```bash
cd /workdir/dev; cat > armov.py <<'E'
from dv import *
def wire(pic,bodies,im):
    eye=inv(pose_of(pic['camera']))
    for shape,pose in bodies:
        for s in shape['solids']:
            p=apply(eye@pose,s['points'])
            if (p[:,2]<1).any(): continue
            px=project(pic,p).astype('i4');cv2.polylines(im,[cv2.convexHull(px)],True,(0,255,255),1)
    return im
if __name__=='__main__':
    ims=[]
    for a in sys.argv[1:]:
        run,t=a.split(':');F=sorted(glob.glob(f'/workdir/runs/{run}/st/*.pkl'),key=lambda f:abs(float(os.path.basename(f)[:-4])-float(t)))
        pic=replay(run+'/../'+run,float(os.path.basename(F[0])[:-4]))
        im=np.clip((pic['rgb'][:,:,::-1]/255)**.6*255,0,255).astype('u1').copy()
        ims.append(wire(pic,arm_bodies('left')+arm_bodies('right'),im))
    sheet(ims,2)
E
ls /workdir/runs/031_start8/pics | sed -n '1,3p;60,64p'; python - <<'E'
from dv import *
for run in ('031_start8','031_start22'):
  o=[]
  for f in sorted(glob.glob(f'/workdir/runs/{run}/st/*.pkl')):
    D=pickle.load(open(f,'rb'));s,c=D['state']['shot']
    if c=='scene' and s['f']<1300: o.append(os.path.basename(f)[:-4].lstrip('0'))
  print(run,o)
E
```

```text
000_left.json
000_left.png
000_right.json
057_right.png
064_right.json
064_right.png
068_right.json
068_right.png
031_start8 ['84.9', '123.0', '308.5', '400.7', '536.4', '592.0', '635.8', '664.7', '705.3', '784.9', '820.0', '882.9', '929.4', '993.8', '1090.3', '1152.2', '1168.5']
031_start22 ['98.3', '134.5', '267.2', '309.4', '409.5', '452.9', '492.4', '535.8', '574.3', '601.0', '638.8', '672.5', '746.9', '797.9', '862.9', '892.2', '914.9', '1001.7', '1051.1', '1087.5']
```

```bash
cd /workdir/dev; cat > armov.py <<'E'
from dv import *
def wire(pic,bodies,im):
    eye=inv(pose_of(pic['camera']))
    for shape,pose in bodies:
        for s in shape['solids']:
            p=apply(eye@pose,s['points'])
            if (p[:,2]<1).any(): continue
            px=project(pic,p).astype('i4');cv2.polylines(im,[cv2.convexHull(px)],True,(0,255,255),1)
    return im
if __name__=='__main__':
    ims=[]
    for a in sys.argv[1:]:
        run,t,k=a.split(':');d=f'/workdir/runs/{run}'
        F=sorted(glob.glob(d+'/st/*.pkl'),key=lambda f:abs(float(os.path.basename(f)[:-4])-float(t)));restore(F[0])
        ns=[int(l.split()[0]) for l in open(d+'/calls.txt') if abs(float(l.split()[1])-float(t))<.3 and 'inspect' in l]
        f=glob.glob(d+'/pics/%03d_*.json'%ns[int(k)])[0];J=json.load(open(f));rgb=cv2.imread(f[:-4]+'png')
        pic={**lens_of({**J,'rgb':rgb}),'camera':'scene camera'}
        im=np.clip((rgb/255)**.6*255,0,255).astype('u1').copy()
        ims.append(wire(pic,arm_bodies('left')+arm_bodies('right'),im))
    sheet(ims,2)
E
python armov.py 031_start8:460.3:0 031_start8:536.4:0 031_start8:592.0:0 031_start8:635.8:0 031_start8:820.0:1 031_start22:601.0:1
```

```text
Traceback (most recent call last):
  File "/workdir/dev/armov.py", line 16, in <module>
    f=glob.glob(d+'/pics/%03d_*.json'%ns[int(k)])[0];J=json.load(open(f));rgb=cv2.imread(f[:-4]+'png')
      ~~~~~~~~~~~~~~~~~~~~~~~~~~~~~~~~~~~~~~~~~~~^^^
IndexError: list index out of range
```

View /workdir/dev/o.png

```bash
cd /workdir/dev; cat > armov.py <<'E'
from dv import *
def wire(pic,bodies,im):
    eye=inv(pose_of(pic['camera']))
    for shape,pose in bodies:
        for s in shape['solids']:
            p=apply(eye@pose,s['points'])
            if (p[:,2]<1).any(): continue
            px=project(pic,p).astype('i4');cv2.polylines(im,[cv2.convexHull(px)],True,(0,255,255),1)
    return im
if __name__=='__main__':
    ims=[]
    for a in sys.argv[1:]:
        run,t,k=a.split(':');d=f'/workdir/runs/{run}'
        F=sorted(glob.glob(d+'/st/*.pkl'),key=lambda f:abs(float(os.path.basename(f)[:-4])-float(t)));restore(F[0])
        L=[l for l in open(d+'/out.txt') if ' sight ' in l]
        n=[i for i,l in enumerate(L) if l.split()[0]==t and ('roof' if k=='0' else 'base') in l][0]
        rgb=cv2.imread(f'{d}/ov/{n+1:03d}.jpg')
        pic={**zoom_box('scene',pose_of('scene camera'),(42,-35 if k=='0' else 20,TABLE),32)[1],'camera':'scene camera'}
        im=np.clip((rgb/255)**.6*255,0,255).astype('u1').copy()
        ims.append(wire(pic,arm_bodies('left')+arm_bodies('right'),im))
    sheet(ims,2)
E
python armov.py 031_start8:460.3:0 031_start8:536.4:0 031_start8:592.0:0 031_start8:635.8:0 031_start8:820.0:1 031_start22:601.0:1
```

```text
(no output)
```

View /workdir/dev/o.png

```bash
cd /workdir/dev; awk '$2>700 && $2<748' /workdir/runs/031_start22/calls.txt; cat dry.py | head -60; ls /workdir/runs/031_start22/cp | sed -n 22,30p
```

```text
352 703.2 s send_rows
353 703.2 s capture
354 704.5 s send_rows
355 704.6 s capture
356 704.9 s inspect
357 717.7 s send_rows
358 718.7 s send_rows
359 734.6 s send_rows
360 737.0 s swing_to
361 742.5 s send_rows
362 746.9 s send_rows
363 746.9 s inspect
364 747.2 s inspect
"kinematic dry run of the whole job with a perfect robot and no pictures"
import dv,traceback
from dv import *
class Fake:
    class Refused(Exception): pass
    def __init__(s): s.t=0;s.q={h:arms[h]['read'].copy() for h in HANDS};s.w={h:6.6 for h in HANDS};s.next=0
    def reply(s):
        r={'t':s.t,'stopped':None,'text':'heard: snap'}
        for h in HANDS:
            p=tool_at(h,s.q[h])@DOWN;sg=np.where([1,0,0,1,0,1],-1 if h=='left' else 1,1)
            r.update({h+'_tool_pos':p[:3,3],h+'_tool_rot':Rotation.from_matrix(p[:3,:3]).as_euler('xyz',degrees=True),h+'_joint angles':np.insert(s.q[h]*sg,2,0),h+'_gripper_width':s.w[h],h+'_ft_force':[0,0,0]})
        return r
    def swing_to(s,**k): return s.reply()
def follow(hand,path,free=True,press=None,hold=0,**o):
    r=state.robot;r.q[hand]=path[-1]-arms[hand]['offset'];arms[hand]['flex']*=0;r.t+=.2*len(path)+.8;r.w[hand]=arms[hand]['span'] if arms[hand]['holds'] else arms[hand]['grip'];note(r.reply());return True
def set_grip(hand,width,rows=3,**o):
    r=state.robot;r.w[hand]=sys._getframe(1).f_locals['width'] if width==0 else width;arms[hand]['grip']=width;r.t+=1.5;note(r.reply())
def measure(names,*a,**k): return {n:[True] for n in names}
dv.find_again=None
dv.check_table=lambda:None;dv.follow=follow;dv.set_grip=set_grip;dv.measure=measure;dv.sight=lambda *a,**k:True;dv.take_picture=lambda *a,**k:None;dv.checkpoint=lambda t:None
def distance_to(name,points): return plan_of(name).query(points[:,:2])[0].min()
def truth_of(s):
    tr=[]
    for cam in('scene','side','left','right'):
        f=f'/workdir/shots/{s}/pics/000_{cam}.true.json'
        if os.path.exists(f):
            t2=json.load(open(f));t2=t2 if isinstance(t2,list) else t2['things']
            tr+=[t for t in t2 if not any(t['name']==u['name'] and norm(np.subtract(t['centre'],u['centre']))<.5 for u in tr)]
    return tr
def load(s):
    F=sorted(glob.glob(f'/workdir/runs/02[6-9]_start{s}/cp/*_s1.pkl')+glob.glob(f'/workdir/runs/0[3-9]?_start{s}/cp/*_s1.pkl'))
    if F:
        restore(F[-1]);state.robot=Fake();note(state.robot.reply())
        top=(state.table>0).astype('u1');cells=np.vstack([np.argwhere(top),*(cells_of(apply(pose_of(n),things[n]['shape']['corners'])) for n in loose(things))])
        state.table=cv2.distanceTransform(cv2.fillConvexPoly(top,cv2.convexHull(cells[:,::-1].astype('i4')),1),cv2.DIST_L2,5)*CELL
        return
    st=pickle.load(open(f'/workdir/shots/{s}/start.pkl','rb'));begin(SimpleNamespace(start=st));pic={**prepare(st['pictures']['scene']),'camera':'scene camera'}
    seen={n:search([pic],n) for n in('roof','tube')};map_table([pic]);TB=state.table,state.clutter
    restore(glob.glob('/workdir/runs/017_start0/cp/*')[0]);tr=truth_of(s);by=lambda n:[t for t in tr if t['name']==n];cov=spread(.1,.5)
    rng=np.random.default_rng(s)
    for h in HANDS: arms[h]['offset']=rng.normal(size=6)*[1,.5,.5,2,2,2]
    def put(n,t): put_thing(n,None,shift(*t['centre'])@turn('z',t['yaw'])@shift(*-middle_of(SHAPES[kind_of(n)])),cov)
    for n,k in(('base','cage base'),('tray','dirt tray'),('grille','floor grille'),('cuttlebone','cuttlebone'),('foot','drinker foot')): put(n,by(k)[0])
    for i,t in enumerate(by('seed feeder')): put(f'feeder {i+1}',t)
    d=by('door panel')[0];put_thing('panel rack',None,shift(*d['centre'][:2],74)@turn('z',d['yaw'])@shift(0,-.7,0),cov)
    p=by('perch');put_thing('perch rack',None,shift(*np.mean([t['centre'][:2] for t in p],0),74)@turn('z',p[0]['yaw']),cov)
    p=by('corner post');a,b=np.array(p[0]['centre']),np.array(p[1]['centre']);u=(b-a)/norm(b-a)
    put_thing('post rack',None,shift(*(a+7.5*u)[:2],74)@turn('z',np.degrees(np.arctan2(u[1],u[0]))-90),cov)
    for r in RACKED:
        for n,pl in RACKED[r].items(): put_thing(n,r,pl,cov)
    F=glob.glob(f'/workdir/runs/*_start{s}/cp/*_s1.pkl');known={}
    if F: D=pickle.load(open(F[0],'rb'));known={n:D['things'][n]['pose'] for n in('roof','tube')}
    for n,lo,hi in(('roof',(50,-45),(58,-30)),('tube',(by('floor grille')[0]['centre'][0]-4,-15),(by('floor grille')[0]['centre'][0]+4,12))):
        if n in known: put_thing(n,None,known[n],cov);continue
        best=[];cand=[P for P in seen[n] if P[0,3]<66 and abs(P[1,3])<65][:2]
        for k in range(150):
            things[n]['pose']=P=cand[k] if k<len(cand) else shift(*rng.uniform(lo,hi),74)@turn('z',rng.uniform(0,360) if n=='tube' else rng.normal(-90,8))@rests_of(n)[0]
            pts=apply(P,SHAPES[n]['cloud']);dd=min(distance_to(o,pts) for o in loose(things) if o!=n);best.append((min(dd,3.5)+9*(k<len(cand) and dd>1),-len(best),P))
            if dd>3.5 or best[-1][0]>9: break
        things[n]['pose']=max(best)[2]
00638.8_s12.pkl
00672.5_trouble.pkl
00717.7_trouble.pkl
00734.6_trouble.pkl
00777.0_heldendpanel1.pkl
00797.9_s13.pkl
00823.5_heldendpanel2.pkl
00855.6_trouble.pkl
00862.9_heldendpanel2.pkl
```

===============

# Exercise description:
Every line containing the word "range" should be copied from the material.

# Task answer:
IndexError: list index out of range
        for k in range(150):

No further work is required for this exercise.